Илья подхватил рюкзак и бросился вниз по тропе. Дорога, хоть и не из желтого кирпича, все же была вымощенная ровными серыми камнями, гладкими и хорошо пригнанными друг к другу. Шаг за шагом Илья спускался к речке, блестевшей серебряной змейкой далеко внизу. Одет он был только в джинсы и водолазку и лёгкую куртку, которые легко трепал ветер. Спину мальчику прикрывал пустой, с одним только яблоком и парой книжек, рюкзак, от него было теплее, только яблоко при ходьбе стучало по позвоночнику.
Каменная дорожка змейкой подбегала к реке и поднималась с другой стороны. Там шли какие-то люди, неразличимые с этого берега, и Илья заторопился. Наверно, это Павел с Сергеем, подумал мальчик, он скоро их догонит.
Но дойдя до воды, он остановился в задумчивости. Как же он будет переходить на ту сторону... Впрочем, река не выглядела бурной и опасной. Весной или осенью она, может, и разливалась в полную силу, но сейчас это был просто ручеек шириной метров в десять, поперек которого кто-то уложил ряд крупных камней. Камни выглядели ровными, а их верхушки высоко выступали из воды, даже не мокли от брызг. Илья ступил на первый из камней, ощущая под ногами его надежную поверхность. Он перешагнул на следующий, потом ещё на один, и так, не поднимая головы от каменной дорожки над водой, быстро перебрался на другой берег.

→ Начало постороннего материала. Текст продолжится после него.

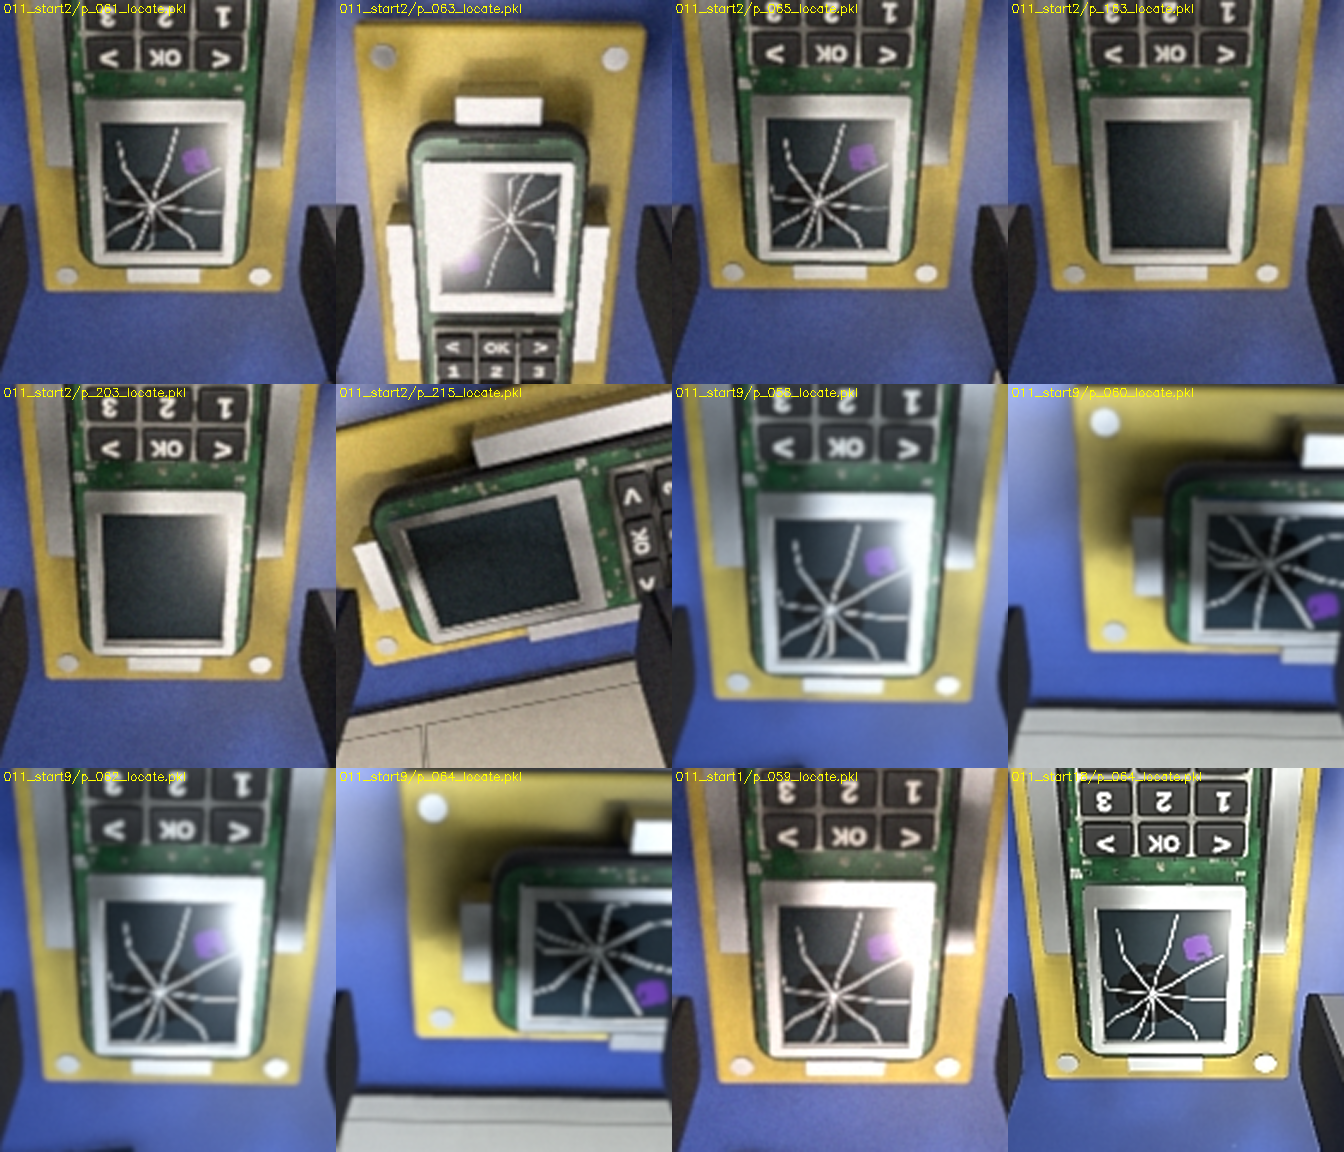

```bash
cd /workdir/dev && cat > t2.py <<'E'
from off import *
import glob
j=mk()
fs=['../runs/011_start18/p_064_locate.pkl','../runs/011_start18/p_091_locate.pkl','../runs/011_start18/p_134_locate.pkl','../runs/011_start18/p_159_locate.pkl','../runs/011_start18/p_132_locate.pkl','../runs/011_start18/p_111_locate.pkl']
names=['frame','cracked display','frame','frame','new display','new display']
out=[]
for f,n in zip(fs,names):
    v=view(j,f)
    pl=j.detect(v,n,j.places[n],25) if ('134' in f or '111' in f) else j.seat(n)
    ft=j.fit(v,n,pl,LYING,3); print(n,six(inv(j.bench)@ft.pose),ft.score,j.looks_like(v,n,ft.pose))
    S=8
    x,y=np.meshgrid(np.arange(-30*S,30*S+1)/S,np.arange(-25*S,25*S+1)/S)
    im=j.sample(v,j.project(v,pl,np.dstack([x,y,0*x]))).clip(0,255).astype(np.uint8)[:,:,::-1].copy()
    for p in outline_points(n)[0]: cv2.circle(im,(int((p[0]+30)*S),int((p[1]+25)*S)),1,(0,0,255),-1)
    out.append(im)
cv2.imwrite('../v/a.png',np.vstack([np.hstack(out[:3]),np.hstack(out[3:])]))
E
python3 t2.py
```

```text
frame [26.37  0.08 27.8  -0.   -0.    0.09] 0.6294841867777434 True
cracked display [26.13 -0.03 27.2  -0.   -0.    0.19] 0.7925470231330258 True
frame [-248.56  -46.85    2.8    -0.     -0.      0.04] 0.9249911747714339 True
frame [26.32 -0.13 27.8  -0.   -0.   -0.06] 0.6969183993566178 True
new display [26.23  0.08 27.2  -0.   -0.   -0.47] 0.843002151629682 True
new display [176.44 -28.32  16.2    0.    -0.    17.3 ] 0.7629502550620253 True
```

Теперь дорога стала забираться вверх широкими ступеньками, как лестница. Илья прикинул, что до вершины его отделяет шагов триста, и принялся мерно считать: "Раз, два, три...". Он сбивался с дыхания на ходу и начинал со случайного числа заново: "Сто пятьдесят один, сто пятьдесят два...". Через шагов четыреста он обнаружил, что то, что казалось ему вершиной - было всего лишь поворотом на гребне горы, и за этим поворотом открывается ещё один склон, всё также вздымающийся ввысь. Тропа продолжала карабкаться на гору, вершина которой тонула в клочьях серого тумана. Мальчик остановился, и ветер тут же снова ударил ему в грудь.
Только тогда Илья обернулся назад и - не увидел родителей. "Они ведь пошли в гору? Не могли же они бросить меня тут одного?", - испугался он.
Вокруг громоздились крупные камни, поднимавшиеся к пирамиде ближайшей вершины. Склон порос низким кустарником и крошечными ромашками с серебряными листьями, будто покрытыми металлическим инеем. Илья даже потрогал одну - нет, обыкновенные листья, никакие не металлические и не замерзшие. Как холодно тут было! Солнце скрылось в облаке, укрывавшем вершину, а тропа терялась за новым поворотом, за которым он уже и не надеялся увидеть перевал. А ветер! Какой злой и холодный ветер властвовал в горах! Особенно по отношению к одиноким мальчикам без теплой одежды!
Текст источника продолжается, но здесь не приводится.